I don’t think the polls quite capture the present public  anger, which in not abating. Everything seems to channel into a general furor:  Michelle’s movable feast from Costa del Sol to Martha’s Vineyard; the  president suing Arizona and counting on a judge to nullify the public will, as  part of a larger effort either by judicial nod or administrative fiat to get  amnesty for 15 million future voters who will reciprocate at the polls;  politicians bragging about handing out another $100 billion of someone else’s  money here, another $200 billion there; the constant assumption that popular  expression is retarded, and those who go to a tea party rally, vote to enforce  immigration law, want to see marriage as it has been for millennia, want to  cut federal spending, or are tired of identity politics are Palinesque  clingers.

The Best and the Brightest

The common denominator?
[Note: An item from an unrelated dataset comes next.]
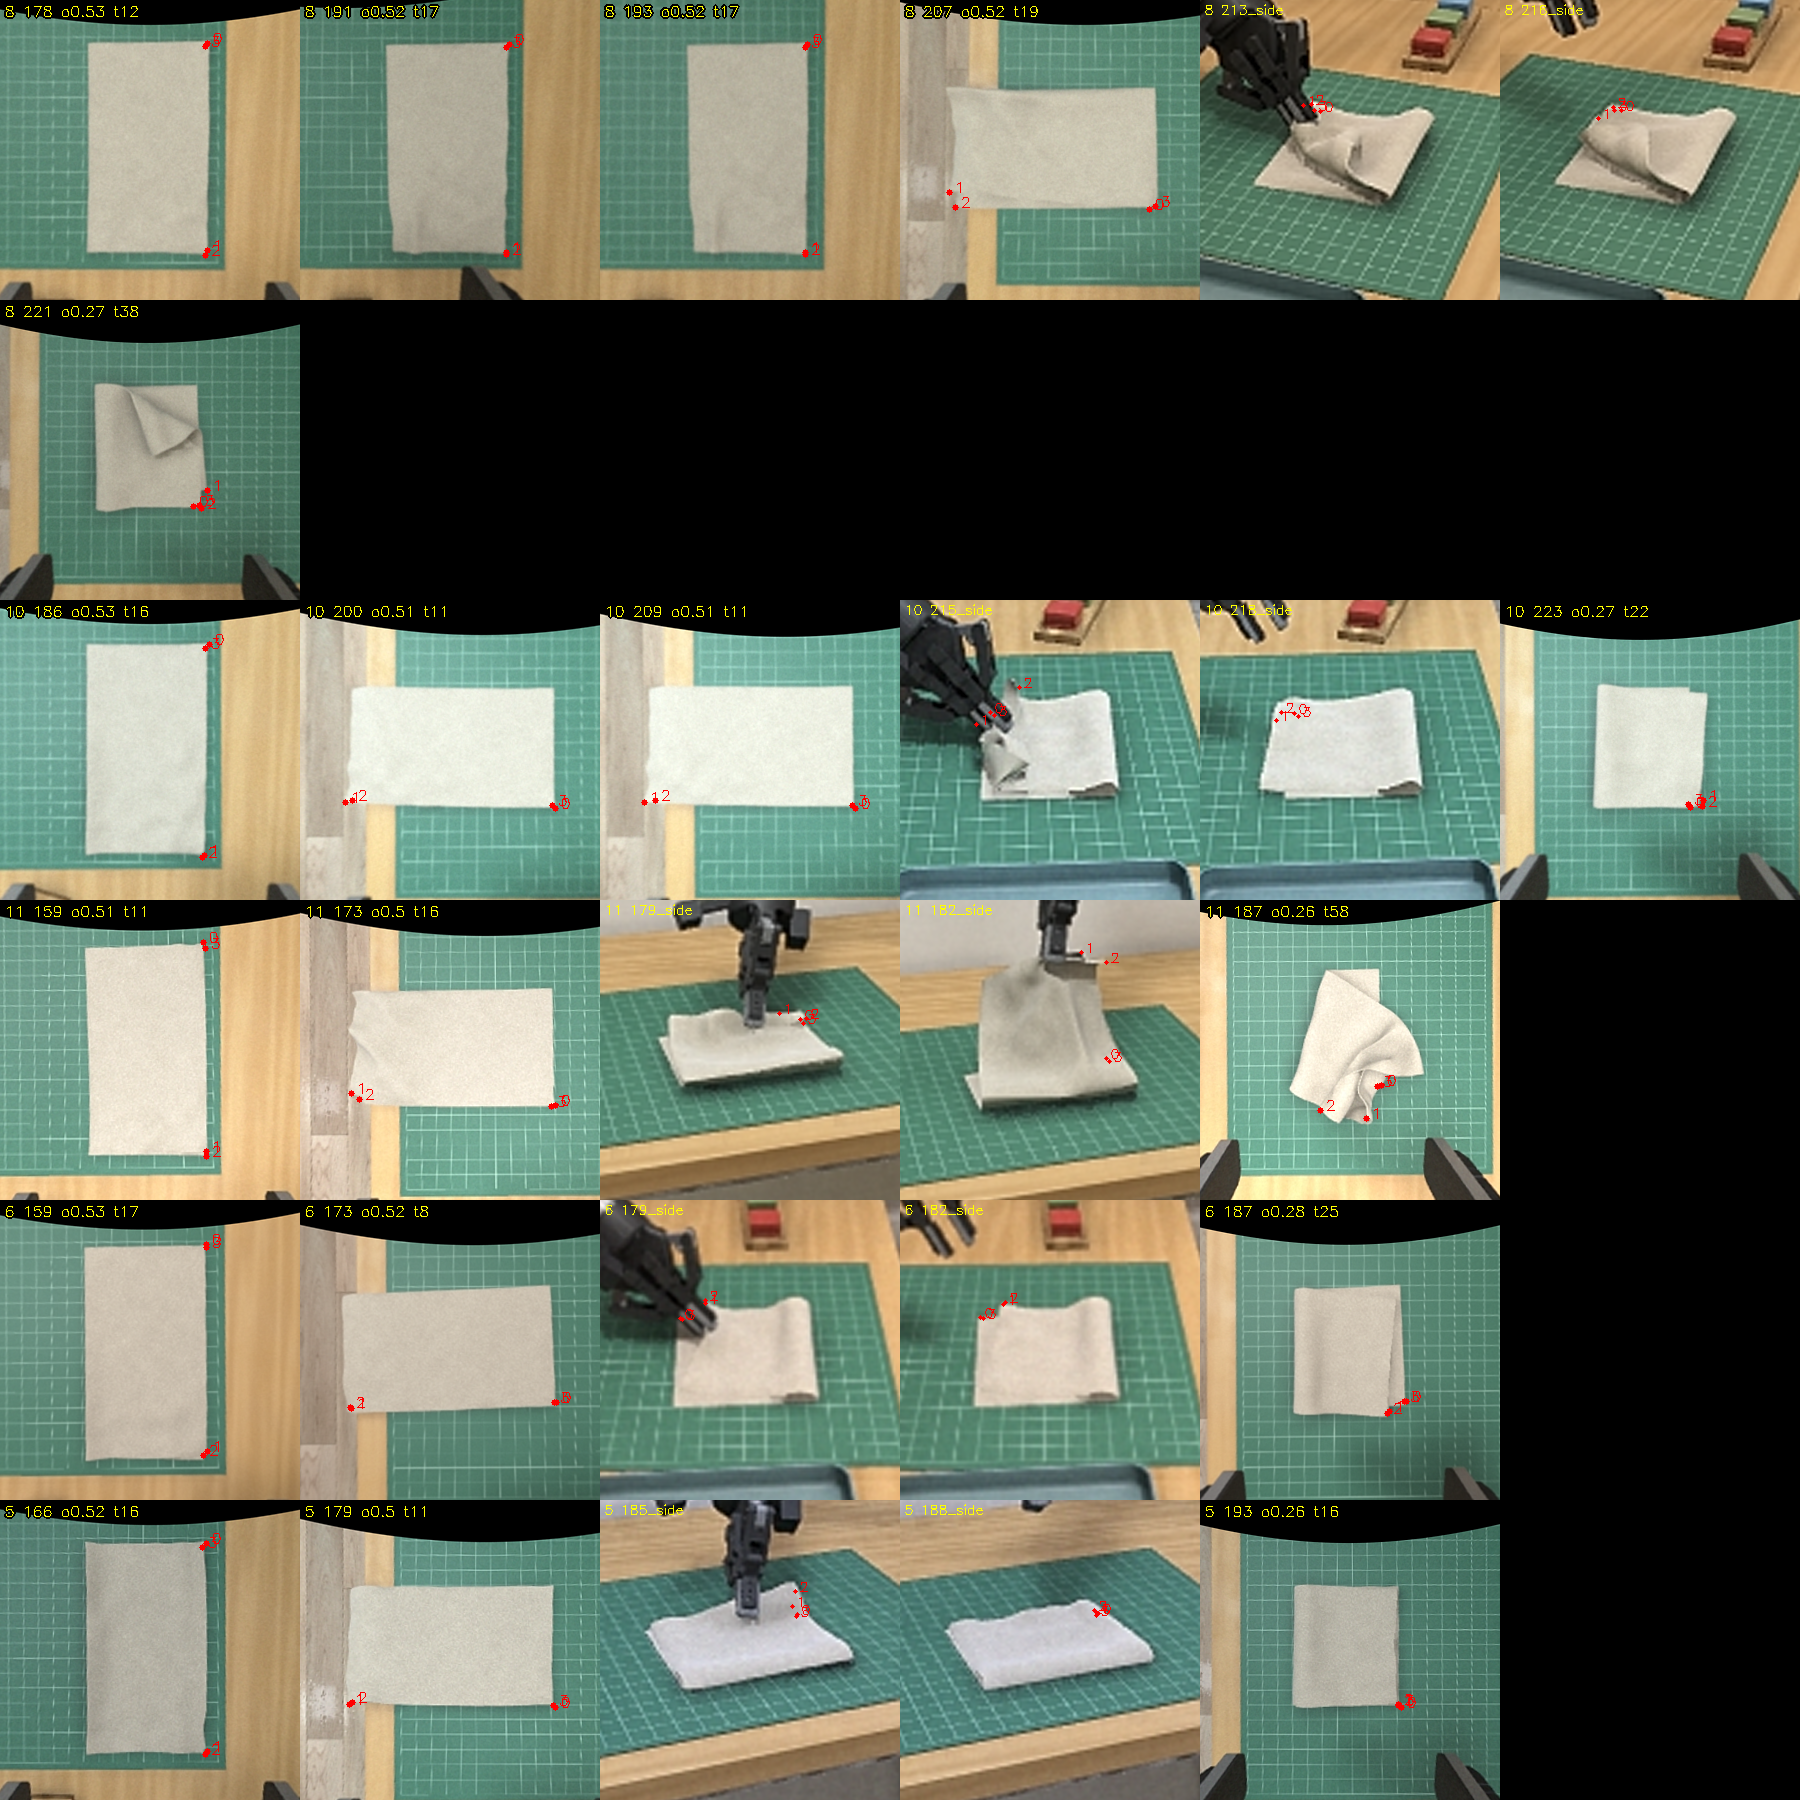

If one were to  survey the elite campuses around 1975 and talk to those in law school,  political science, or the humanities, then imagine them 35 years later as our  elite leaders in government, the media, the universities, the foundations, and  the arts, one could pretty much expect what we now  have.

The present symptoms that characterize both our  popular culture and current governance —  shrill self-righteousness; abstract communalism juxtaposed with concrete  pursuit of the aristocratic good life; race/class/gender cosmic sermonizing  with private school and Ivy League for the kids; crass and tasteless public  expression; a serial inability to take responsibility for one’s actions; the  bipartisan mega-deficits; the inability to cut pensions and social security  for the baby boomers — from the trivial to the fundamental, all  derive from a bankrupt cohort that came of age in the sixties and  seventies.

We see the arrested adolescence and hypocrisy that  come from that sermonizing generation, whether in  Al Franken’s puerile face-making, the ideologically driven suicide at  Newsweek, the steady destruction of the New York Times, John Kerry’s  tax-avoiding yacht, the Great Gatsby Clinton wedding, Michelle on the Costa  del Sol, Nancy Pelosi’s jet, Tim Geithner’s tax skipping, or the constant  race-card playing of a Charles Rangel and Maxine Waters. Yes, one walk across  the Yale or Stanford campus circa 1975, and one could see pretty clearly what  sort of culture that bunch would create when it came of age and was handed  power. If that is reductionism, so be it.